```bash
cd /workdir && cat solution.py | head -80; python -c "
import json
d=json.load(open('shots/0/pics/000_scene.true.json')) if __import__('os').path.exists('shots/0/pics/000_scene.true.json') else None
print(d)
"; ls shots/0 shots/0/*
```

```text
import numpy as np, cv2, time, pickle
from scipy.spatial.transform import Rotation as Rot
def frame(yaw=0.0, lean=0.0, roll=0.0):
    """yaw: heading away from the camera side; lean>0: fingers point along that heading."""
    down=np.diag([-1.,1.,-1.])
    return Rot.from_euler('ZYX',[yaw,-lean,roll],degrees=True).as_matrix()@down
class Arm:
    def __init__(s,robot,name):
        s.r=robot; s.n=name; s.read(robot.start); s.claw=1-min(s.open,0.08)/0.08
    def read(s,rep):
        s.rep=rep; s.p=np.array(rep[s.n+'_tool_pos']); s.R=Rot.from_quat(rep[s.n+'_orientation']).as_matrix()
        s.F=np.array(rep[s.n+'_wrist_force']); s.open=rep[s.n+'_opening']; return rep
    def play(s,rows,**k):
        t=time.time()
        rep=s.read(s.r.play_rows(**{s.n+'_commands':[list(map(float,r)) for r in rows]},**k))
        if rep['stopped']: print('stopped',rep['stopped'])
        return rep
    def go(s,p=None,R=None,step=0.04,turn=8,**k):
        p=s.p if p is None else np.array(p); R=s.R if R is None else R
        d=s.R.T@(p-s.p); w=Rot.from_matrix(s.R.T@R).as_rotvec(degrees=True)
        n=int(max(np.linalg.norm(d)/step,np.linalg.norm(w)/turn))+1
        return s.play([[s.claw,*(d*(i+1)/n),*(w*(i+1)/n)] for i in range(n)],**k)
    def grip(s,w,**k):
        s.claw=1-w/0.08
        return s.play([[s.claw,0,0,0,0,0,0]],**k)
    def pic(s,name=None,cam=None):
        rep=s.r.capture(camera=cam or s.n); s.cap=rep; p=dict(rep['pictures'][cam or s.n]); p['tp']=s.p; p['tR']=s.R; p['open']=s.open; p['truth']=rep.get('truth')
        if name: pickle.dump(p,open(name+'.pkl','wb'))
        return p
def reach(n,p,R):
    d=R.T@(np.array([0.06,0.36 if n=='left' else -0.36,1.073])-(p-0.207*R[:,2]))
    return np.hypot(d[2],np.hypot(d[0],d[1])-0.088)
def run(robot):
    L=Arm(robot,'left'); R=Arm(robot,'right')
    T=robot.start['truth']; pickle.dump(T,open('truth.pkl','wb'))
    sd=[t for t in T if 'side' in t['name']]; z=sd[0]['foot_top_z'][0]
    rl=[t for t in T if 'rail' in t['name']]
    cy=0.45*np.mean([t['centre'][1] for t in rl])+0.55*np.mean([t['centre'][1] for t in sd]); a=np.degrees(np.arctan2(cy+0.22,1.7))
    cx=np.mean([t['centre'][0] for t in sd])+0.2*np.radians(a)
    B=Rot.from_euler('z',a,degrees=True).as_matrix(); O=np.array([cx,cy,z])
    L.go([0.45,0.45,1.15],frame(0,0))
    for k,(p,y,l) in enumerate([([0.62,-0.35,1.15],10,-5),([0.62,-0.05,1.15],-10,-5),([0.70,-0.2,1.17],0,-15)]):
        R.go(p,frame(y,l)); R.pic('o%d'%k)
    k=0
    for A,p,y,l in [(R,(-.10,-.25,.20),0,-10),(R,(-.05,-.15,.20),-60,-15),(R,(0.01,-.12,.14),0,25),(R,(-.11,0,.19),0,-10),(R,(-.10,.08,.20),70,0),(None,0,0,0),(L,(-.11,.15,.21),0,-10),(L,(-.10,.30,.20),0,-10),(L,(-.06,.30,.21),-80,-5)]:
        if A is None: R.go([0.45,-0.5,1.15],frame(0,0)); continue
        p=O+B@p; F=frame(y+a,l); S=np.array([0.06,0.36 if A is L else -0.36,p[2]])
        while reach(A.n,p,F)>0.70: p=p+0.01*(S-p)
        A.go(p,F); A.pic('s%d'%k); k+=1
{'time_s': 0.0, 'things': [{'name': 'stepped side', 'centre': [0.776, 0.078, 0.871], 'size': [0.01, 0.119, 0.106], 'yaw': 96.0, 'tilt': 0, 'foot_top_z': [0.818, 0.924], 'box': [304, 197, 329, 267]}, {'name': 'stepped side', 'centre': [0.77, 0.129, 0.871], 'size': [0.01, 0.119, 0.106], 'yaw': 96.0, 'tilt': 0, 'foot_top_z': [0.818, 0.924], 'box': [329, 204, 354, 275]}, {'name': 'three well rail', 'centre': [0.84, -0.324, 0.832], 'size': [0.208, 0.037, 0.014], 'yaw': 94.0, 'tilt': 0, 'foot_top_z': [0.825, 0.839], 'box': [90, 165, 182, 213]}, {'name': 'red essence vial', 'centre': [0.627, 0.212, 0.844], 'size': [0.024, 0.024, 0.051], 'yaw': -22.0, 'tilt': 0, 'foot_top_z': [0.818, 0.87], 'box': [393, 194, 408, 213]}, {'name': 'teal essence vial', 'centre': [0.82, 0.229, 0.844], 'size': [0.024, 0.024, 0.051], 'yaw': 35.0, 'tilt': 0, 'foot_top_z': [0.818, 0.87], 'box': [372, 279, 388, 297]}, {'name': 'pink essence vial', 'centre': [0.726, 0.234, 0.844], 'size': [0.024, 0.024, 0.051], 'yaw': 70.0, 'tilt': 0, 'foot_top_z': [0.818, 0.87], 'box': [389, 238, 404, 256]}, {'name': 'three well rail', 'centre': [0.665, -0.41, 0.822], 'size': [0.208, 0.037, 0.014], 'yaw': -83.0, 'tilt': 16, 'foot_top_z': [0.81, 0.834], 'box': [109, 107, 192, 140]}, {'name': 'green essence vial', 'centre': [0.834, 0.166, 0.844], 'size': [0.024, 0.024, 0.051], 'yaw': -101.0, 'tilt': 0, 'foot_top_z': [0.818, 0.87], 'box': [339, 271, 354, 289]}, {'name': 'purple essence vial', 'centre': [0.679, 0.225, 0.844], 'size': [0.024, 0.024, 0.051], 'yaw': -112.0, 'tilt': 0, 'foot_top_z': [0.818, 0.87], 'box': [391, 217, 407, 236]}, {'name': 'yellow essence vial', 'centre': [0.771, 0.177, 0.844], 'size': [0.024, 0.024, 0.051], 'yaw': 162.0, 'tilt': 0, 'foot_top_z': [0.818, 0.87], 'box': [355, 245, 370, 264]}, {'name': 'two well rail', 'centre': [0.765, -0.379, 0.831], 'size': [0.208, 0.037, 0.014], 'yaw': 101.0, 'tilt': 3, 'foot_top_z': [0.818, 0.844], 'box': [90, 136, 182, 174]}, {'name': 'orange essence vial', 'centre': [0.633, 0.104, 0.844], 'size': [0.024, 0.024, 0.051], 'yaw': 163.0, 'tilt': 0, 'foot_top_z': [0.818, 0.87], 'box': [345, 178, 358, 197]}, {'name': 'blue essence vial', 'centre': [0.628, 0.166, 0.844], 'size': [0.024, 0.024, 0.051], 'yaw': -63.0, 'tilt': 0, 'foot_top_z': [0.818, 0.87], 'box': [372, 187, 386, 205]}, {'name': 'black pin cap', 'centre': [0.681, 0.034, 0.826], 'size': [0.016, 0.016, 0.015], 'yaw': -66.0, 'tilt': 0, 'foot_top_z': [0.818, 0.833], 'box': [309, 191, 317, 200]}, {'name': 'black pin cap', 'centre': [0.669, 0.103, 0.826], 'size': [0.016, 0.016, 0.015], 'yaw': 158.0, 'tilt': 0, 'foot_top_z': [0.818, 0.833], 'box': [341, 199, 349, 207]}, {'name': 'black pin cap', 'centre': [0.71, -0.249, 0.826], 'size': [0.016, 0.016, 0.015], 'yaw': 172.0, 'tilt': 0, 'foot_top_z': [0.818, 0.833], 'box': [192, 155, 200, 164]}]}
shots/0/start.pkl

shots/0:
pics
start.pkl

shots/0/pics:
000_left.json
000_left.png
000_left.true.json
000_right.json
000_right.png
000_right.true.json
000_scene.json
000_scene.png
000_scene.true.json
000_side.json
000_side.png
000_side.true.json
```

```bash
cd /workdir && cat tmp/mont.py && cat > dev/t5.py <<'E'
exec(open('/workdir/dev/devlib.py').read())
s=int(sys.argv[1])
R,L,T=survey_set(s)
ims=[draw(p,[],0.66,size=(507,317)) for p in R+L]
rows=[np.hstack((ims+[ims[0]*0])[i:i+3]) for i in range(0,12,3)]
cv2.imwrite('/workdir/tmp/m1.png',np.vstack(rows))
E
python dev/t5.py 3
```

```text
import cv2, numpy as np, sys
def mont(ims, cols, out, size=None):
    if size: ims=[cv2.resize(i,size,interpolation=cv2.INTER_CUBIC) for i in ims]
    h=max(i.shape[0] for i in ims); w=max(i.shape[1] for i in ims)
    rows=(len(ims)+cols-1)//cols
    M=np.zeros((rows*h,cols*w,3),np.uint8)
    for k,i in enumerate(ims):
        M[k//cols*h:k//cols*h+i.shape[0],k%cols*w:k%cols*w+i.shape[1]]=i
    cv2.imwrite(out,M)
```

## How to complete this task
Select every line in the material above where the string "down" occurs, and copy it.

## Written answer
    down=np.diag([-1.,1.,-1.])
    return Rot.from_euler('ZYX',[yaw,-lean,roll],degrees=True).as_matrix()@down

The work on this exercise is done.